More about the Guild Museum
   It's been over a half century since the last Napoleonic coach was constructed for the Fisher Body Craftsman's Guild competition, but on a remote hilltop near Eagle Point, Oregon is a building that houses a mother lode of coach models, coach plans, Guild t-shirts, shipping crates and a huge assortment of other artifacts.
     But most amazing of all is a full-scale, highly-detailed coach weighing over a ton and a half!
     The "curator" of this unique museum is Skip Geear,  who only 19 years ago started his
Craftsman's Guild collection that now includes 26 coach models from 1931 to 1947, nine  model cars, "tons" of plans, photos, Guild literature, six coach shipping crates, plus much more.  
     Among the prized exhibits is the original set of coach plans drwn by Frank Riess from which copies were made for the young contestants to follow.

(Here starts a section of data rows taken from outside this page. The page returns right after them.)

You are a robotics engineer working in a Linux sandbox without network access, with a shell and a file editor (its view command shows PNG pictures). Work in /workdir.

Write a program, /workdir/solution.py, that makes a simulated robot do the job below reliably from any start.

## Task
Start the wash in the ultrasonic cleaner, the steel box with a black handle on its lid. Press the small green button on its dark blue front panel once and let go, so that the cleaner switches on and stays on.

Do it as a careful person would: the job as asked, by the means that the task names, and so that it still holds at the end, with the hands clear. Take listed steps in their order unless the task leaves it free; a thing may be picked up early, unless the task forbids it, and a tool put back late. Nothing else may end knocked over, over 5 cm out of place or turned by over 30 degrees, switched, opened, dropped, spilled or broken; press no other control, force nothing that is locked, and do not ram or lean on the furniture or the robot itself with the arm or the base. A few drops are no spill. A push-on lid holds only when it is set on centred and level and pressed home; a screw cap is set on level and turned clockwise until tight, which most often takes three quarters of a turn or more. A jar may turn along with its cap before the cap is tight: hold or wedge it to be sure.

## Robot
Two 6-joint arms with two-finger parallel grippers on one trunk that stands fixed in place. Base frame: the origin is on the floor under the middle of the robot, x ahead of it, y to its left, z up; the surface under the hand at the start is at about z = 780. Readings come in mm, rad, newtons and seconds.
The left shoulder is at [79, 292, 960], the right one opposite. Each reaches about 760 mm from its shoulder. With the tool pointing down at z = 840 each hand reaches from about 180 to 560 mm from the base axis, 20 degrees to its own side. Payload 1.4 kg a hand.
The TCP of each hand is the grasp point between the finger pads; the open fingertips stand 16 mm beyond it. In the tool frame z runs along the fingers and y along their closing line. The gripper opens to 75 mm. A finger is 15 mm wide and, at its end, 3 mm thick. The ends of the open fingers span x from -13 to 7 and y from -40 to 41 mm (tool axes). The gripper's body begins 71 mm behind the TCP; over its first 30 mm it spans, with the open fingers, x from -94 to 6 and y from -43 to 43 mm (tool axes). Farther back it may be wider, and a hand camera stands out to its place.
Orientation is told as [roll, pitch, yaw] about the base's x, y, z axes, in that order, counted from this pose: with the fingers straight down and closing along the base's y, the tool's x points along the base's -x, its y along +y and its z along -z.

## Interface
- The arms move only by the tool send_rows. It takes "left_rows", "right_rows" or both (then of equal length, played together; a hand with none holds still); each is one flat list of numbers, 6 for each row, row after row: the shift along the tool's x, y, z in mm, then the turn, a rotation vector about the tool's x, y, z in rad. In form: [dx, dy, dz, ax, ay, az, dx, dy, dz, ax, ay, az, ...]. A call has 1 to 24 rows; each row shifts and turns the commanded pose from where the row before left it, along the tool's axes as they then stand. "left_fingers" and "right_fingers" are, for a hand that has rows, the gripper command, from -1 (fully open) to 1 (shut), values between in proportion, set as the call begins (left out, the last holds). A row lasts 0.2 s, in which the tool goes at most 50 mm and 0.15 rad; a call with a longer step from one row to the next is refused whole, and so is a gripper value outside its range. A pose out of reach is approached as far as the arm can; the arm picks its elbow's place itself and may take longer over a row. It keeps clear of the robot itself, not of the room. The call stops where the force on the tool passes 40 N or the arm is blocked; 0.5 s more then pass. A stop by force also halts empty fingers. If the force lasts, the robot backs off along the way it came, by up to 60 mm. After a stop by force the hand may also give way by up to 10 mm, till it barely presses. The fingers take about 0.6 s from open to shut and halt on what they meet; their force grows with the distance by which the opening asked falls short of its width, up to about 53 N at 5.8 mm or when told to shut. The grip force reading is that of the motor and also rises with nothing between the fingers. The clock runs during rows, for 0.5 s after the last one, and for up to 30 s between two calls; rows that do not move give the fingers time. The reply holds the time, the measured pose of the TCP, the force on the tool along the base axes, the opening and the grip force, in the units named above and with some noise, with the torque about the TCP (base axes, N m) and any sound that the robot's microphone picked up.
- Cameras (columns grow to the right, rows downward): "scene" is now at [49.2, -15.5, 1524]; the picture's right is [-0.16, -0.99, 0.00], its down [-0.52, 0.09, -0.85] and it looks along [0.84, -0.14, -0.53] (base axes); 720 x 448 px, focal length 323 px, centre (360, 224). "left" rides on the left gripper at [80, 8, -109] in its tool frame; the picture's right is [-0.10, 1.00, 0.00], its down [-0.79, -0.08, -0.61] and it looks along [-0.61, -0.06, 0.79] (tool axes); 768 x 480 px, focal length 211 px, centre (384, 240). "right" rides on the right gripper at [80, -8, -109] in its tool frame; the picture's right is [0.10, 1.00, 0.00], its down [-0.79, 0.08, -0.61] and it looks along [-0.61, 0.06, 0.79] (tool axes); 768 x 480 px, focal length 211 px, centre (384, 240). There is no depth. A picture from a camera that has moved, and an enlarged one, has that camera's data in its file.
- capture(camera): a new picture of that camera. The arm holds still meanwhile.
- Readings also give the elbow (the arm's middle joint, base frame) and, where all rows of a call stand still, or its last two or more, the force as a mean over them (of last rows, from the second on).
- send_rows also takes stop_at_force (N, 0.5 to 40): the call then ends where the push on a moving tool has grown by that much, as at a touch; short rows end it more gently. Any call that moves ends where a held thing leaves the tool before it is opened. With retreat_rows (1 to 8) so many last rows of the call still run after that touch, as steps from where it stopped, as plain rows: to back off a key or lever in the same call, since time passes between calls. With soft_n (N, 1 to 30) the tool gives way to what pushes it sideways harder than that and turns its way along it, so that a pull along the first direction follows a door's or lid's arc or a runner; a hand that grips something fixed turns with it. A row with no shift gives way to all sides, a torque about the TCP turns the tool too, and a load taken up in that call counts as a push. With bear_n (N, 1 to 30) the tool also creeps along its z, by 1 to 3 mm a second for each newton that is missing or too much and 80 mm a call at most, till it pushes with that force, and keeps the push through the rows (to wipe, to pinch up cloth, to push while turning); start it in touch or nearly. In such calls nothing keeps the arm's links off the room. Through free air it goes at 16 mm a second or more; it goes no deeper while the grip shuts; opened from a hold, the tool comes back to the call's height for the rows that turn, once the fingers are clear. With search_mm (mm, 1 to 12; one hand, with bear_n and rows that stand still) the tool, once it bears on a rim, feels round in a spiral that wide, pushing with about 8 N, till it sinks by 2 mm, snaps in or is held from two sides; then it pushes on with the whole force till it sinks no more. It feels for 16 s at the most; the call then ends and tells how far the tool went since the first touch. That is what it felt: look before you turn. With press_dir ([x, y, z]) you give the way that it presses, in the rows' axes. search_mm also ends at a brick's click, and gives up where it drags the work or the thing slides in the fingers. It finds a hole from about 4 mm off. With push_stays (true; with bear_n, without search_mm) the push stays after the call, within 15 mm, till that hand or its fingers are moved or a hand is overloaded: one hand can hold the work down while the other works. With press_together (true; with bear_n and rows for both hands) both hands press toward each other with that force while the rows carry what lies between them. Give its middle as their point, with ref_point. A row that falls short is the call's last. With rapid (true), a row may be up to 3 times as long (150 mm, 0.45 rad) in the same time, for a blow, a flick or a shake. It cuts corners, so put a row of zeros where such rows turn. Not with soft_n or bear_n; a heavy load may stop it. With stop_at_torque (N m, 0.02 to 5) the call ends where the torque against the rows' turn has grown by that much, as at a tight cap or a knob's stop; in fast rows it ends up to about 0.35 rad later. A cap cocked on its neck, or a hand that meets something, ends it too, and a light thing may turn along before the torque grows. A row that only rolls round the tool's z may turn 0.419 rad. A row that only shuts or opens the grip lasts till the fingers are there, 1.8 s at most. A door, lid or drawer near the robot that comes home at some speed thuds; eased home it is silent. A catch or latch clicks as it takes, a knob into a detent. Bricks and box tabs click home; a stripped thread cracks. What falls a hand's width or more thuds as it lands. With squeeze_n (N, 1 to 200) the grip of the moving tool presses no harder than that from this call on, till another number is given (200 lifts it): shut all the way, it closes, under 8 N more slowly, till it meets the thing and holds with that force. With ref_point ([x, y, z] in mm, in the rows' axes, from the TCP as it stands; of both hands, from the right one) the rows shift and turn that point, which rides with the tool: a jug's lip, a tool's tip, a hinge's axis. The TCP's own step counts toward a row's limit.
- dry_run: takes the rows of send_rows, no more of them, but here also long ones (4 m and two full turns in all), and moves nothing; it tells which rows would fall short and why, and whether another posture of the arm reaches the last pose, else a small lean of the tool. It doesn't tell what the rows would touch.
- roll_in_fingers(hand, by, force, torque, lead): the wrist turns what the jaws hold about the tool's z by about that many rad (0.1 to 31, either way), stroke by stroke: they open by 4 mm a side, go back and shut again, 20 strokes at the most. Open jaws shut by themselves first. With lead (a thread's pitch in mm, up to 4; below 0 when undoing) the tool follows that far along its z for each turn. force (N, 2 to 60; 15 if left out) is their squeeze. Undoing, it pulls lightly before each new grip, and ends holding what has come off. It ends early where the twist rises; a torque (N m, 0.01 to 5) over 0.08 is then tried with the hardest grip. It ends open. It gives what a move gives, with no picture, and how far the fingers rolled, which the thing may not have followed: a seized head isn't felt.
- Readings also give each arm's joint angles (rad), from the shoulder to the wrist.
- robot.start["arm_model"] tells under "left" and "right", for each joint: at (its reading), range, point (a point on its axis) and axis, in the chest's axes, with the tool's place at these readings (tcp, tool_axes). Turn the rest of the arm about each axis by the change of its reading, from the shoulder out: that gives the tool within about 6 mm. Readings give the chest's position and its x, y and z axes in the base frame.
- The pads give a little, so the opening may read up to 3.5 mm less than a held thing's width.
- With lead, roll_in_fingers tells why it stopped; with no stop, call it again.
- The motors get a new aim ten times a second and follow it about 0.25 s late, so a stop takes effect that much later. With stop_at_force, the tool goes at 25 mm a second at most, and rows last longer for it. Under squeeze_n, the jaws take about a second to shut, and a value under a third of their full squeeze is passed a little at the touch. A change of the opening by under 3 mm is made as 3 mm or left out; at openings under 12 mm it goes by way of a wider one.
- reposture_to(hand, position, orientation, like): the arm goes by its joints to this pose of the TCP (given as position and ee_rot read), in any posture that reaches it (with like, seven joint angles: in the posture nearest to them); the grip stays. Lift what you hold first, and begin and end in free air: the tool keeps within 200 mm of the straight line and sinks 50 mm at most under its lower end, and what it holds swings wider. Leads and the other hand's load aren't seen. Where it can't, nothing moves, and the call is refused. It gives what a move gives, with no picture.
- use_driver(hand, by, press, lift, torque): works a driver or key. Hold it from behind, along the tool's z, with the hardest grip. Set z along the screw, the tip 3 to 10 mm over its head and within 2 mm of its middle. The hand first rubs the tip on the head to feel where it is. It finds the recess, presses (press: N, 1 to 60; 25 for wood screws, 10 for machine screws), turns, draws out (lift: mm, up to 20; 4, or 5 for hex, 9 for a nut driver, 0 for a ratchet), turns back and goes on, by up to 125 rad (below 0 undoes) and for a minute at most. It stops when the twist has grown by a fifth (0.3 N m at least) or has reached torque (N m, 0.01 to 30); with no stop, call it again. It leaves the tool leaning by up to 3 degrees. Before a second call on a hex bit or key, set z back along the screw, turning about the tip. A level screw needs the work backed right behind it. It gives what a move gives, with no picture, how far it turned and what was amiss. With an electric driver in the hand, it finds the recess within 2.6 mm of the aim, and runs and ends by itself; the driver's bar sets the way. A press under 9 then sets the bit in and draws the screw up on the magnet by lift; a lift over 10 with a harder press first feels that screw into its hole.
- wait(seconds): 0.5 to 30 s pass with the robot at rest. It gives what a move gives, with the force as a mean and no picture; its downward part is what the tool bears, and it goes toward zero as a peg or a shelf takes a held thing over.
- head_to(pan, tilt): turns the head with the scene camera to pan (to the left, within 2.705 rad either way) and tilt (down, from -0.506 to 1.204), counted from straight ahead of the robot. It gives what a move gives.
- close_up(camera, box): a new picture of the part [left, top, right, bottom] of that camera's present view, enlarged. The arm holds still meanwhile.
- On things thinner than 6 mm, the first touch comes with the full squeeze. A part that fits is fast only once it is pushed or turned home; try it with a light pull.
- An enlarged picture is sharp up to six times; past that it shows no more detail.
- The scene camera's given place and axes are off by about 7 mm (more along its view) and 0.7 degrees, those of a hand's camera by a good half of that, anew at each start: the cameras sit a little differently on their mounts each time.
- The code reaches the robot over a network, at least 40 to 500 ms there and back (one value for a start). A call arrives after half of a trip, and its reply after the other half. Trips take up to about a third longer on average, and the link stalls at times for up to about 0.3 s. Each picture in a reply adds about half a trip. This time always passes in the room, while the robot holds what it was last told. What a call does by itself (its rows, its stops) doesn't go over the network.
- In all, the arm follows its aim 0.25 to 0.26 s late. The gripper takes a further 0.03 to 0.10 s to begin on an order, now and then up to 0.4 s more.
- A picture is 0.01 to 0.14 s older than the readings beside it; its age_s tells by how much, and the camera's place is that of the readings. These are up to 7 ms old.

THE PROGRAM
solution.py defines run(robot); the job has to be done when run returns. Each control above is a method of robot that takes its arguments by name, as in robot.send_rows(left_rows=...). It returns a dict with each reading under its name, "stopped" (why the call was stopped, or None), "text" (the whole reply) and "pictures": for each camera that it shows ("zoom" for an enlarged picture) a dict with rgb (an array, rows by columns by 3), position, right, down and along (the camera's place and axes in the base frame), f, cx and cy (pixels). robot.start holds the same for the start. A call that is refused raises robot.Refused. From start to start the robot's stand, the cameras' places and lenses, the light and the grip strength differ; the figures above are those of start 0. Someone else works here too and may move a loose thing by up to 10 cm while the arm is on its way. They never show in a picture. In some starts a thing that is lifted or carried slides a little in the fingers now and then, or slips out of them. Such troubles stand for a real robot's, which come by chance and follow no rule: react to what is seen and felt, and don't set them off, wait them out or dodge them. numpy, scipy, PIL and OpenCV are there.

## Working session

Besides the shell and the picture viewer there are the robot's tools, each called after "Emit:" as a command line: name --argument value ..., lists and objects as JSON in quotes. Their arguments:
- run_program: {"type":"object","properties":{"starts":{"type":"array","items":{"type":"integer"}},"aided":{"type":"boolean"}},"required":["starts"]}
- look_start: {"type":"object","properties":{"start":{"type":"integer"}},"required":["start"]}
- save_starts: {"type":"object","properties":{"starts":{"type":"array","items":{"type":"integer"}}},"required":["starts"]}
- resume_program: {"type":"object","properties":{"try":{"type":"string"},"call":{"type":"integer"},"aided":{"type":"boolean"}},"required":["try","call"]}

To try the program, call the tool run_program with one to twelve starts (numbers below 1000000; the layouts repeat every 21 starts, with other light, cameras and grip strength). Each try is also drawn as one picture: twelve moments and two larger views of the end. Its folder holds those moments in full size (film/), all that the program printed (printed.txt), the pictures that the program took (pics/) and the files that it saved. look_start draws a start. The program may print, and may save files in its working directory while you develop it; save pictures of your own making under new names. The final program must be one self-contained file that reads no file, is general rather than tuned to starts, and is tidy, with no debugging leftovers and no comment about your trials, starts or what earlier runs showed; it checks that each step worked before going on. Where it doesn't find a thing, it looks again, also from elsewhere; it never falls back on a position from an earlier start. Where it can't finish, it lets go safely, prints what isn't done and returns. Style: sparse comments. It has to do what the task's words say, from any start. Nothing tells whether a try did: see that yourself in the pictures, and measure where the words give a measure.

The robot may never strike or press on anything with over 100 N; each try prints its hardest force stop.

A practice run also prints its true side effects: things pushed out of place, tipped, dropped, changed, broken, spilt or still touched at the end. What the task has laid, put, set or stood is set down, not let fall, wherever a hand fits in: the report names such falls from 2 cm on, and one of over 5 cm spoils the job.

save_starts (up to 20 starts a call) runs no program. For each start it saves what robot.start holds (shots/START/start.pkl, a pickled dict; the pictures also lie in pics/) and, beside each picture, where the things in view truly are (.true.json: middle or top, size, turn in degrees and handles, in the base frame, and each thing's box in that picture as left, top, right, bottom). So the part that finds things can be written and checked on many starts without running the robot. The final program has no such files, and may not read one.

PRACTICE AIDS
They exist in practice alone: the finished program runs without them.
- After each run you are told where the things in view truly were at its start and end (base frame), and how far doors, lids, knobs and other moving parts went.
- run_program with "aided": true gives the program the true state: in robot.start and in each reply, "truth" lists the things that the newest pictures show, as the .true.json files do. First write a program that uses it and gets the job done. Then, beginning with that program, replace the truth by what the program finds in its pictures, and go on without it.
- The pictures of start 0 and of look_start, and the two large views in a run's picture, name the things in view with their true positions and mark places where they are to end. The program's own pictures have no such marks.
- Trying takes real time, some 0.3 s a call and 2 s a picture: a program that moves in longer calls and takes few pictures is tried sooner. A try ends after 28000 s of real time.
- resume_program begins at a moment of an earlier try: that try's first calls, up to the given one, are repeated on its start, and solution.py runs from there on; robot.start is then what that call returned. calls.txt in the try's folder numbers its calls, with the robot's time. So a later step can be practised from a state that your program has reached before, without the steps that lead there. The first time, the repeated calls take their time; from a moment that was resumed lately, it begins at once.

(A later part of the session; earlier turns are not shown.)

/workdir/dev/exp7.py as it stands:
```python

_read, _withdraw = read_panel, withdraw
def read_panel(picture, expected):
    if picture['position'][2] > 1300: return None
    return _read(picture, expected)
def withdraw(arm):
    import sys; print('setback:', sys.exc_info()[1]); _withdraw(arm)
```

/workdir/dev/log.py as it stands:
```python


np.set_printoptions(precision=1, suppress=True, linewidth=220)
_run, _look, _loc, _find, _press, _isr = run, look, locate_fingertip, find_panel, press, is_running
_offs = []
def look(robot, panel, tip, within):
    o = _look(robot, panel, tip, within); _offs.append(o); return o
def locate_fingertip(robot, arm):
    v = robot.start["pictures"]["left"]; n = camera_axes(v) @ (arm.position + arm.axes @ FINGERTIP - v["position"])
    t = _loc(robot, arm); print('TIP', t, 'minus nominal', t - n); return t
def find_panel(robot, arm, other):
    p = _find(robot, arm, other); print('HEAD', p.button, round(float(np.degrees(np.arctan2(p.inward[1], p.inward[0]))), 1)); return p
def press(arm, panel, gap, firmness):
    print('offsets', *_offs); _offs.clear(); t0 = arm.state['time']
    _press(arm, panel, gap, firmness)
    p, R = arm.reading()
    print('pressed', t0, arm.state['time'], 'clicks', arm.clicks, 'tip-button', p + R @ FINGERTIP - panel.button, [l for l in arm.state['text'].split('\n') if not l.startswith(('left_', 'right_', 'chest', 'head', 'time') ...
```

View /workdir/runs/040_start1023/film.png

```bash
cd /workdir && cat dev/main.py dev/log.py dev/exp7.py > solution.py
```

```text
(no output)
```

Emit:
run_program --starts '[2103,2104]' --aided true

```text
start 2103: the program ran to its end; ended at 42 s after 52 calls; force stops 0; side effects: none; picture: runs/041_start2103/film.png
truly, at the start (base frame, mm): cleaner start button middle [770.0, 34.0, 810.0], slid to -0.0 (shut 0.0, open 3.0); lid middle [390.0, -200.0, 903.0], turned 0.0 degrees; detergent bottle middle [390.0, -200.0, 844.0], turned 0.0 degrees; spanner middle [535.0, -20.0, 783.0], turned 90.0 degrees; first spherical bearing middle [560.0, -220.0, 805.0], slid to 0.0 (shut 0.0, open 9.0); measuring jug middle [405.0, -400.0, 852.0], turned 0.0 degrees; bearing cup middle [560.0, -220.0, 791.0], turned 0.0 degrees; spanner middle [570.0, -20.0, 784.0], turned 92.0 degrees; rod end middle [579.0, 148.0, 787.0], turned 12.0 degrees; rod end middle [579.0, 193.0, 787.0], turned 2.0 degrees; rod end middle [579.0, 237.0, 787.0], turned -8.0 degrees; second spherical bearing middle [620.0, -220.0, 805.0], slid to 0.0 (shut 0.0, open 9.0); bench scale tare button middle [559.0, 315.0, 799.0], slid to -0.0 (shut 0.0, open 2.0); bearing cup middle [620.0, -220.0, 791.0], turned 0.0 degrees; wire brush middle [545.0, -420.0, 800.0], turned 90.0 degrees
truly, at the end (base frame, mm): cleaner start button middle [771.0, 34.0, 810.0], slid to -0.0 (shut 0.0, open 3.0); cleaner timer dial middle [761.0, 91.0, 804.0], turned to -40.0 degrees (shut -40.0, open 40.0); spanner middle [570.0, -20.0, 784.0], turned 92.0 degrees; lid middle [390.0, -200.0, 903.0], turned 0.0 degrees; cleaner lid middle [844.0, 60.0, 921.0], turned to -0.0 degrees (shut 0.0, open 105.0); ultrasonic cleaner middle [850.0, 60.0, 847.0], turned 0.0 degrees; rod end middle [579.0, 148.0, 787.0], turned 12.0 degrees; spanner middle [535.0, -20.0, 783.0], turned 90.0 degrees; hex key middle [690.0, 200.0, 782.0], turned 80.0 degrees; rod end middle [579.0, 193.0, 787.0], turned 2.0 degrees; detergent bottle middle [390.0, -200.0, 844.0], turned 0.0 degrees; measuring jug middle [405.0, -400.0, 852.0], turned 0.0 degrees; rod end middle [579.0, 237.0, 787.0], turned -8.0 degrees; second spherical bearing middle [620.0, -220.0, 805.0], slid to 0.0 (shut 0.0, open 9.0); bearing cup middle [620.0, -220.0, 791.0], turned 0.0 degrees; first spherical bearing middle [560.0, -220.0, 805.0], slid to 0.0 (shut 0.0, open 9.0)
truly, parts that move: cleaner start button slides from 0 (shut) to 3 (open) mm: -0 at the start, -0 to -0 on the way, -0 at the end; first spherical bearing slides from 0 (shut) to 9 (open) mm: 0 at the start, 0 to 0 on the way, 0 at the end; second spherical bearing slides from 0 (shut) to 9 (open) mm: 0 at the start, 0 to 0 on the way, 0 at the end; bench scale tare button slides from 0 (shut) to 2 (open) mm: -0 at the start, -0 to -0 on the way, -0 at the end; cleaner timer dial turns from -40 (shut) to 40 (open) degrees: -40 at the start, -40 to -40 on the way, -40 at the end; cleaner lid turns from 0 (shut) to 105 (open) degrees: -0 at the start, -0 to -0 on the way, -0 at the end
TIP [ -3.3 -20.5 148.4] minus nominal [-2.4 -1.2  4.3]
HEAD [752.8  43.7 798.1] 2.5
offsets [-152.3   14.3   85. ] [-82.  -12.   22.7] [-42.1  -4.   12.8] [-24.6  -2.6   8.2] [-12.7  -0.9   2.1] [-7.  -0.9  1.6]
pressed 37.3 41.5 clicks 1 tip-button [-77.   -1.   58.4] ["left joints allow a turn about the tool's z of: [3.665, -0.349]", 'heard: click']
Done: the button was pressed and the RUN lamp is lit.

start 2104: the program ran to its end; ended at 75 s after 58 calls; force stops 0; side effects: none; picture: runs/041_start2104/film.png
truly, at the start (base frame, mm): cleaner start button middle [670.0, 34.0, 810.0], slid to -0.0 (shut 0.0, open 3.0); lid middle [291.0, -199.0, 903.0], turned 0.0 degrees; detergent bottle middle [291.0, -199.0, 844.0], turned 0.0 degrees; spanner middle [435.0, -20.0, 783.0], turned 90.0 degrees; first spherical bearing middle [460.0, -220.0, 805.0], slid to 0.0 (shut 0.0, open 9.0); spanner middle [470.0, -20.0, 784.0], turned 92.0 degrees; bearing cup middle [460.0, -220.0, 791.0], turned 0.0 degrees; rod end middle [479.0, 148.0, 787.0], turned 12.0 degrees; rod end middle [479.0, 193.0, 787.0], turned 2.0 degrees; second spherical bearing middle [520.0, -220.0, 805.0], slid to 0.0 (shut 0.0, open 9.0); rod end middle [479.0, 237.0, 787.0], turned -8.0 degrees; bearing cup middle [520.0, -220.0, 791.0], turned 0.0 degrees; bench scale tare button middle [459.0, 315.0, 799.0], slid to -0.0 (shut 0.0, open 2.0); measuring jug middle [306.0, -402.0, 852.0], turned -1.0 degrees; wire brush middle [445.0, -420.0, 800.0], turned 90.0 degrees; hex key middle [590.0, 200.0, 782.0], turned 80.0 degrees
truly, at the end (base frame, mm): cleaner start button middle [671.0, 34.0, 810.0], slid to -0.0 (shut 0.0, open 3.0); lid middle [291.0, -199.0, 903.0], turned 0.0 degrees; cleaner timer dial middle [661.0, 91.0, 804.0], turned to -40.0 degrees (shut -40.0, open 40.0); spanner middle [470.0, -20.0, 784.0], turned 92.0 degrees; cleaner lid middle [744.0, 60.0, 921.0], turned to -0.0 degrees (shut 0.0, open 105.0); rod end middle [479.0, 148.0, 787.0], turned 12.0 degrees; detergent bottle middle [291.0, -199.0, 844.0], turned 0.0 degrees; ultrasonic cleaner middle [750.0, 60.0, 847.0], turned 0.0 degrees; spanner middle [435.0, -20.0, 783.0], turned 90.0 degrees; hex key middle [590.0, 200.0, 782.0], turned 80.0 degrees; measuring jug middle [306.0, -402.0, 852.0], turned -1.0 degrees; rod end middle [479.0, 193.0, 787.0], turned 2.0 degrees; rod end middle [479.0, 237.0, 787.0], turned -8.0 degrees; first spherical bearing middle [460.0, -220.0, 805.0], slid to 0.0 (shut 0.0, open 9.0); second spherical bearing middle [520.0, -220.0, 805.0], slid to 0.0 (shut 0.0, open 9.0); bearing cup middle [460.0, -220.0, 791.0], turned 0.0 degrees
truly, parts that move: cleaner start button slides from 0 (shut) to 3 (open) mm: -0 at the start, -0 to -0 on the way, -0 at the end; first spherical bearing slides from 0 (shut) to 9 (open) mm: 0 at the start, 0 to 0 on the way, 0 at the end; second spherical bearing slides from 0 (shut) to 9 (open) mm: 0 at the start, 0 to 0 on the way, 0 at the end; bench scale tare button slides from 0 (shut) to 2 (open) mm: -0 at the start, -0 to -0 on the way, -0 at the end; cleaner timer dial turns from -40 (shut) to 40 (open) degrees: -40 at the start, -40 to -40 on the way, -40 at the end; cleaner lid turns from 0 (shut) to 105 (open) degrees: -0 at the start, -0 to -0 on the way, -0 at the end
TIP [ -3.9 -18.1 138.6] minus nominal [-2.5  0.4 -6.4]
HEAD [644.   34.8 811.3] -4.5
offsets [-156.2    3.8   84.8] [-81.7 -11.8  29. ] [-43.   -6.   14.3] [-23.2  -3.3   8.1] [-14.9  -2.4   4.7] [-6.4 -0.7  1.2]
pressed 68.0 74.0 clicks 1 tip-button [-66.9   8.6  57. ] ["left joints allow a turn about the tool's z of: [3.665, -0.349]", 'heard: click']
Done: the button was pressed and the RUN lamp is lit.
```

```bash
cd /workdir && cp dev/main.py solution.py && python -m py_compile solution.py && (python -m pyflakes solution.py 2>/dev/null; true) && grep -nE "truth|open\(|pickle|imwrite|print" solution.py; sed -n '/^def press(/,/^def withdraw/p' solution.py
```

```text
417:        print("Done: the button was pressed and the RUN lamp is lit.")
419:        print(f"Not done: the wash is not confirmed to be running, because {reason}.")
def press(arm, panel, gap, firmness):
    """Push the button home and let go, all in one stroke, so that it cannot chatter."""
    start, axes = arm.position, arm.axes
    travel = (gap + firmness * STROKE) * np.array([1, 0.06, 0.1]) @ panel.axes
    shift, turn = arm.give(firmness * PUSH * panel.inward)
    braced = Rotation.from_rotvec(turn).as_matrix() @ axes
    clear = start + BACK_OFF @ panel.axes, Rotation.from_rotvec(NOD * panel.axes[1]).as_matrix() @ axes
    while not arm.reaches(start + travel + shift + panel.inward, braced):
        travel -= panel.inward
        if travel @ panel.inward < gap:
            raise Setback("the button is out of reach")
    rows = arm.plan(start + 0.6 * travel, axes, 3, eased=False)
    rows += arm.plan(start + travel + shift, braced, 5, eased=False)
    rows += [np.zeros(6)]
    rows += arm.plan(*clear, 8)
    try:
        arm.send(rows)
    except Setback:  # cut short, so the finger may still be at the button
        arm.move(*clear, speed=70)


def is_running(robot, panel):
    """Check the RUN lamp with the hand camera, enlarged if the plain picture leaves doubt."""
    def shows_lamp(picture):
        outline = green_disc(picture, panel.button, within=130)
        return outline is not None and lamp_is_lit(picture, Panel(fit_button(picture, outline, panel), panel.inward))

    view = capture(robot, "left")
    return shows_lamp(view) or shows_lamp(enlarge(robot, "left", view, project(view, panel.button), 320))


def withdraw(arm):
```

     Skip's museum, which he unofficially calls the Fisher Body Craftsman's Guild Foundation, is located in a 40 by 60 foot structure behind his house.  And his house, as he puts it, "is located way back in the boondocks.  We're kind of hard to find."   Eagle Point is 40 miles north of the California border near Medford, Ore.   But despite its remote location, some 700 people have visited his museum in the past six years with only word-of-mouth advertising.  
                  
Other Exhibits Included
    The jam-packed museum also has other extensive exhibits, including an entirely unrelated display of Connie Francis artifacts.  Connie Francis?   Yes, the same singer who achieved fame as the Queen of Rock and Roll in the 1960's and 1970's. Her rendition of "Who's Sorry Now?" made her a major singing star overnight.